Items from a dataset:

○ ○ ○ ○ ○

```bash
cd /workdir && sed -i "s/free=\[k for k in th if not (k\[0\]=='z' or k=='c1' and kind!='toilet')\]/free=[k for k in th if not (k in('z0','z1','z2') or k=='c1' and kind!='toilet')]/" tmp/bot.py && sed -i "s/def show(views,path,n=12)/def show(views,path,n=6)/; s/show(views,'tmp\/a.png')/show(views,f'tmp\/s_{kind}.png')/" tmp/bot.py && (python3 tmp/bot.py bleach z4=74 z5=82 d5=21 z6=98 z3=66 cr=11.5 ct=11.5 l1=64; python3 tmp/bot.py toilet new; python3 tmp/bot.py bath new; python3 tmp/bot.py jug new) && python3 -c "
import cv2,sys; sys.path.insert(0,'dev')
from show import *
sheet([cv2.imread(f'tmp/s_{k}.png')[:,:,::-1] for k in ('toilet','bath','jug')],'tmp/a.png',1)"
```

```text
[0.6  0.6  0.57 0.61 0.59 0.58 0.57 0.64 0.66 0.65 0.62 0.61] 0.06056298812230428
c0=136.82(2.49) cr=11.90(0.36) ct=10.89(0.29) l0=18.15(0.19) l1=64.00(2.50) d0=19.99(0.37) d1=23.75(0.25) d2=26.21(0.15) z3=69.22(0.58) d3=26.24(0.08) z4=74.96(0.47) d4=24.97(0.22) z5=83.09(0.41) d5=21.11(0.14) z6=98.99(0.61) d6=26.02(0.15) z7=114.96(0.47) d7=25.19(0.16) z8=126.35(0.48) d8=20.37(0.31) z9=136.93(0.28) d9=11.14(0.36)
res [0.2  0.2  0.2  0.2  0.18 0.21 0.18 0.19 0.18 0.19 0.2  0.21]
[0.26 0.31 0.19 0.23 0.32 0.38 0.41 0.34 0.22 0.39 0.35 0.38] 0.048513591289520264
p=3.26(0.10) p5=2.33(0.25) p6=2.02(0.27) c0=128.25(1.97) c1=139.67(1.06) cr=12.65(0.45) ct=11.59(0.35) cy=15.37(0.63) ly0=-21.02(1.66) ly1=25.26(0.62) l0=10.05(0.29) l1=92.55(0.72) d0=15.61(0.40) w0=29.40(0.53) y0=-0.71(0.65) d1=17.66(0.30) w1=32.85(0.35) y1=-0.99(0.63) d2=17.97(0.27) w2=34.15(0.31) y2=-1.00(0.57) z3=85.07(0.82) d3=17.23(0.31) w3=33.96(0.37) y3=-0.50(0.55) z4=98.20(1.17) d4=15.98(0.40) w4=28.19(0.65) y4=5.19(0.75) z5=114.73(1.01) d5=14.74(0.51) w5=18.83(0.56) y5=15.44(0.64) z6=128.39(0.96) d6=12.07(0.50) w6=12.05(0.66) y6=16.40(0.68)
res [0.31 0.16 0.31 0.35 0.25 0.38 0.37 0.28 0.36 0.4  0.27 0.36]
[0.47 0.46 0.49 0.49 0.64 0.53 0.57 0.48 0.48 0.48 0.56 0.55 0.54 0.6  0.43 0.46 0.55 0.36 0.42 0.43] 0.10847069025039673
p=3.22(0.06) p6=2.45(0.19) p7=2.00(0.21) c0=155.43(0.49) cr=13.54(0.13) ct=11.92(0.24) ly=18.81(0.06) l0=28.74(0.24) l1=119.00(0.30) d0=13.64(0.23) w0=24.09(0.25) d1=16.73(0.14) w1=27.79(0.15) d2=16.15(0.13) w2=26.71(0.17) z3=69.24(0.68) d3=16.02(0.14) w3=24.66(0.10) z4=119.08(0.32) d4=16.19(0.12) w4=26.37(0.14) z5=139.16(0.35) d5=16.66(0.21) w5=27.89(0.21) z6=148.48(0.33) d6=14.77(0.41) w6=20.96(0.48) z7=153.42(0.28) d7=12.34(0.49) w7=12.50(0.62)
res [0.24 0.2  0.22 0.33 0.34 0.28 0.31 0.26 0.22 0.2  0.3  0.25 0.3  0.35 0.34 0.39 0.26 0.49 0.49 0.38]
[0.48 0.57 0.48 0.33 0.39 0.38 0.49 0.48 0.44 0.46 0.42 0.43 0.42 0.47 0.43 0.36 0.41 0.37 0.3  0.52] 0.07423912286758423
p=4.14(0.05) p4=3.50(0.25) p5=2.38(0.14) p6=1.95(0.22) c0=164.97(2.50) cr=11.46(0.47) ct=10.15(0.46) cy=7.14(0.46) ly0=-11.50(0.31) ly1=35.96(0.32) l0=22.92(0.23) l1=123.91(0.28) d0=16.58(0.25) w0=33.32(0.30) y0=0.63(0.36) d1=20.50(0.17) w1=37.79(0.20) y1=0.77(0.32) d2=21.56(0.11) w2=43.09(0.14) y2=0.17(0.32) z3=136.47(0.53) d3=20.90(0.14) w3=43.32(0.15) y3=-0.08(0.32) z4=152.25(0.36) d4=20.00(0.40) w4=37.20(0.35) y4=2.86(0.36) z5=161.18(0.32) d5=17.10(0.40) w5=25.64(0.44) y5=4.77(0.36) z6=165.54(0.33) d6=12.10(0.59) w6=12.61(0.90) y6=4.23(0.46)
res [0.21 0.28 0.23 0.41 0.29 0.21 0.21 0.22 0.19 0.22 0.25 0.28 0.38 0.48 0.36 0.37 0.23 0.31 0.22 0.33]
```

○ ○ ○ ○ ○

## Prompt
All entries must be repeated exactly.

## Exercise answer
```bash
cd /workdir && sed -i "s/free=\[k for k in th if not (k\[0\]=='z' or k=='c1' and kind!='toilet')\]/free=[k for k in th if not (k in('z0','z1','z2') or k=='c1' and kind!='toilet')]/" tmp/bot.py && sed -i "s/def show(views,path,n=12)/def show(views,path,n=6)/; s/show(views,'tmp\/a.png')/show(views,f'tmp\/s_{kind}.png')/" tmp/bot.py && (python3 tmp/bot.py bleach z4=74 z5=82 d5=21 z6=98 z3=66 cr=11.5 ct=11.5 l1=64; python3 tmp/bot.py toilet new; python3 tmp/bot.py bath new; python3 tmp/bot.py jug new) && python3 -c "
import cv2,sys; sys.path.insert(0,'dev')
from show import *
sheet([cv2.imread(f'tmp/s_{k}.png')[:,:,::-1] for k in ('toilet','bath','jug')],'tmp/a.png',1)"
```

```text
[0.6  0.6  0.57 0.61 0.59 0.58 0.57 0.64 0.66 0.65 0.62 0.61] 0.06056298812230428
c0=136.82(2.49) cr=11.90(0.36) ct=10.89(0.29) l0=18.15(0.19) l1=64.00(2.50) d0=19.99(0.37) d1=23.75(0.25) d2=26.21(0.15) z3=69.22(0.58) d3=26.24(0.08) z4=74.96(0.47) d4=24.97(0.22) z5=83.09(0.41) d5=21.11(0.14) z6=98.99(0.61) d6=26.02(0.15) z7=114.96(0.47) d7=25.19(0.16) z8=126.35(0.48) d8=20.37(0.31) z9=136.93(0.28) d9=11.14(0.36)
res [0.2  0.2  0.2  0.2  0.18 0.21 0.18 0.19 0.18 0.19 0.2  0.21]
[0.26 0.31 0.19 0.23 0.32 0.38 0.41 0.34 0.22 0.39 0.35 0.38] 0.048513591289520264
p=3.26(0.10) p5=2.33(0.25) p6=2.02(0.27) c0=128.25(1.97) c1=139.67(1.06) cr=12.65(0.45) ct=11.59(0.35) cy=15.37(0.63) ly0=-21.02(1.66) ly1=25.26(0.62) l0=10.05(0.29) l1=92.55(0.72) d0=15.61(0.40) w0=29.40(0.53) y0=-0.71(0.65) d1=17.66(0.30) w1=32.85(0.35) y1=-0.99(0.63) d2=17.97(0.27) w2=34.15(0.31) y2=-1.00(0.57) z3=85.07(0.82) d3=17.23(0.31) w3=33.96(0.37) y3=-0.50(0.55) z4=98.20(1.17) d4=15.98(0.40) w4=28.19(0.65) y4=5.19(0.75) z5=114.73(1.01) d5=14.74(0.51) w5=18.83(0.56) y5=15.44(0.64) z6=128.39(0.96) d6=12.07(0.50) w6=12.05(0.66) y6=16.40(0.68)
res [0.31 0.16 0.31 0.35 0.25 0.38 0.37 0.28 0.36 0.4  0.27 0.36]
[0.47 0.46 0.49 0.49 0.64 0.53 0.57 0.48 0.48 0.48 0.56 0.55 0.54 0.6  0.43 0.46 0.55 0.36 0.42 0.43] 0.10847069025039673
p=3.22(0.06) p6=2.45(0.19) p7=2.00(0.21) c0=155.43(0.49) cr=13.54(0.13) ct=11.92(0.24) ly=18.81(0.06) l0=28.74(0.24) l1=119.00(0.30) d0=13.64(0.23) w0=24.09(0.25) d1=16.73(0.14) w1=27.79(0.15) d2=16.15(0.13) w2=26.71(0.17) z3=69.24(0.68) d3=16.02(0.14) w3=24.66(0.10) z4=119.08(0.32) d4=16.19(0.12) w4=26.37(0.14) z5=139.16(0.35) d5=16.66(0.21) w5=27.89(0.21) z6=148.48(0.33) d6=14.77(0.41) w6=20.96(0.48) z7=153.42(0.28) d7=12.34(0.49) w7=12.50(0.62)
res [0.24 0.2  0.22 0.33 0.34 0.28 0.31 0.26 0.22 0.2  0.3  0.25 0.3  0.35 0.34 0.39 0.26 0.49 0.49 0.38]
[0.48 0.57 0.48 0.33 0.39 0.38 0.49 0.48 0.44 0.46 0.42 0.43 0.42 0.47 0.43 0.36 0.41 0.37 0.3  0.52] 0.07423912286758423
p=4.14(0.05) p4=3.50(0.25) p5=2.38(0.14) p6=1.95(0.22) c0=164.97(2.50) cr=11.46(0.47) ct=10.15(0.46) cy=7.14(0.46) ly0=-11.50(0.31) ly1=35.96(0.32) l0=22.92(0.23) l1=123.91(0.28) d0=16.58(0.25) w0=33.32(0.30) y0=0.63(0.36) d1=20.50(0.17) w1=37.79(0.20) y1=0.77(0.32) d2=21.56(0.11) w2=43.09(0.14) y2=0.17(0.32) z3=136.47(0.53) d3=20.90(0.14) w3=43.32(0.15) y3=-0.08(0.32) z4=152.25(0.36) d4=20.00(0.40) w4=37.20(0.35) y4=2.86(0.36) z5=161.18(0.32) d5=17.10(0.40) w5=25.64(0.44) y5=4.77(0.36) z6=165.54(0.33) d6=12.10(0.59) w6=12.61(0.90) y6=4.23(0.46)
res [0.21 0.28 0.23 0.41 0.29 0.21 0.21 0.22 0.19 0.22 0.25 0.28 0.38 0.48 0.36 0.37 0.23 0.31 0.22 0.33]
```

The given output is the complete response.